Black and white - A line of marchers hold a pig and signs reading

Since President Donald Trump’s second inauguration, an authoritarian presidency has been accompanied by a brutal crackdown on social movements. While there are strikingly new features of Trump’s reign, many of the assaults on freedom and the persecution of activists have parallels in the histories of U.S. imperialism, the anti-Vietnam war movement and the New Left of the 1960s and 1970s, and the rise of the right in the 1980s.

And many of the questions organizers are asking today were in debate then. How do you balance militant activism with the need to build a mass movement? What role do creativity, theatrics and joy take in resistance? What does it mean to support those who are facing the brunt of the state’s criminalization of protest?

This is why Levitating the Pentagon and Other Uplifting Stories: A Life of Activism,” a recent memoir by New Left organizer Nancy Kurshan, comes at a critical moment. Kurshan takes a magnifying glass to her decades of organizing experience in an attempt to pull out the lessons that are most informative for today. I talked with Nancy about her history in revolutionary organizations like the Weather Underground and the Yippies — known for their theatrical antiwar activism — and how she sees their choices years later.

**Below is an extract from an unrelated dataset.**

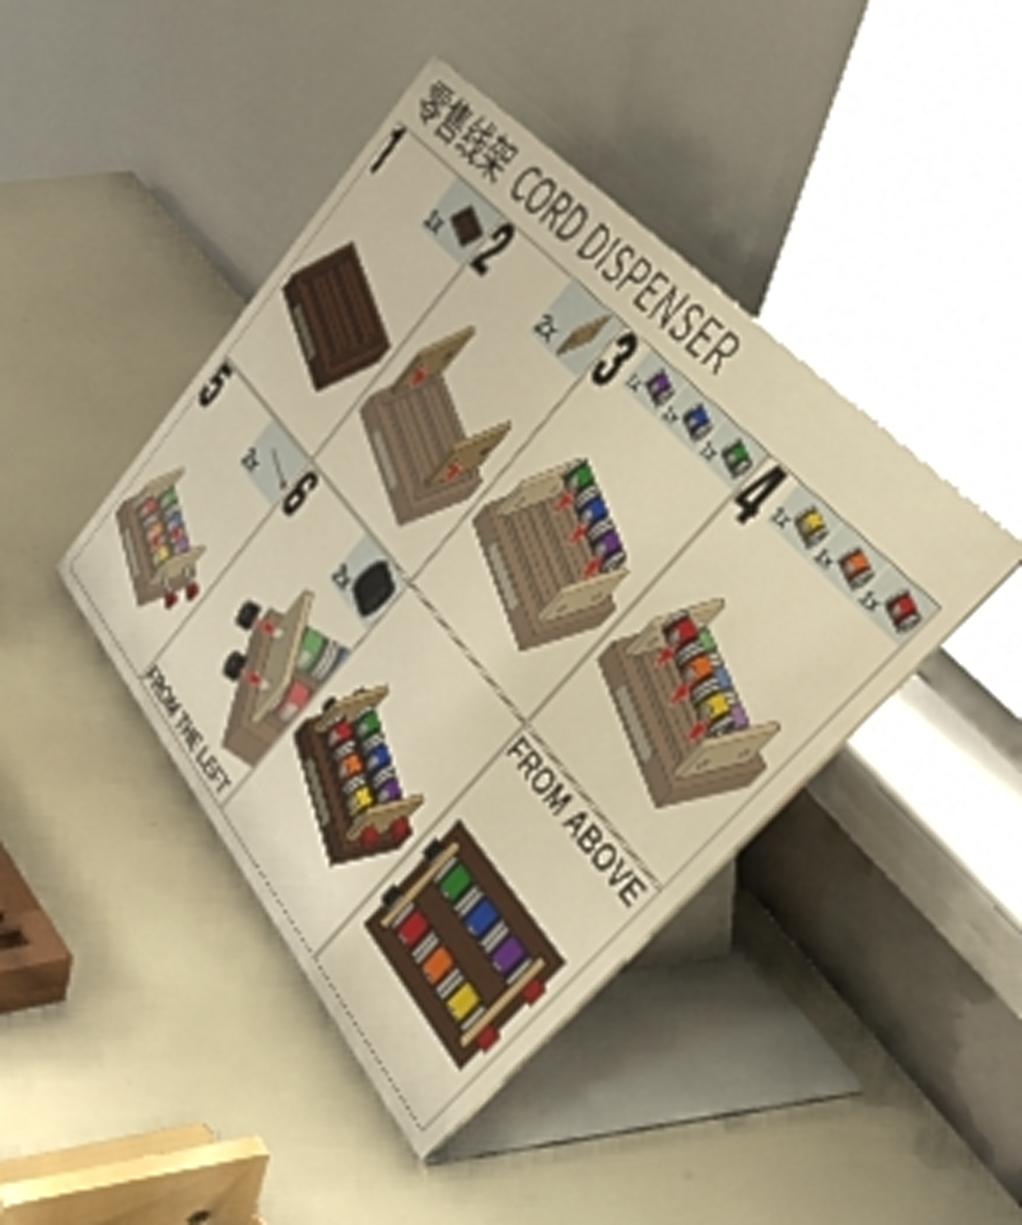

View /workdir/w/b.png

Your book is named after the Oct. 21, 1967 demonstration organized by the National Mobilization Committee to End the War in Vietnam (the precursor to the Youth International Party, or the Yippies), in which they claimed they would attempt to psychically raise the Pentagon building into the air. I don’t think you would be surprised that when I first heard that story, it was explained as a type of disconnect: These people really believed they were about to levitate the Pentagon. Can you put the levitation in context? 

We always claimed we did, in fact, levitate the Pentagon, but just not high enough — although I doubt a single one of us thought we would literally succeed. But we did hope to help end the war and, in order to do that, we did need to have those evil spirits expelled by enough people to help change policy. 

For instance, there was a young Daniel Ellsberg watching from an upstairs window of the Pentagon who later became a famous whistleblower by releasing the Pentagon Papers. So maybe we did succeed at driving out the evil spirits or at least hastening that process. Who knows?

As you discuss, this was a much more strategically conceived demonstration than it first appeared, even if it had some elements that weren’t that strategic.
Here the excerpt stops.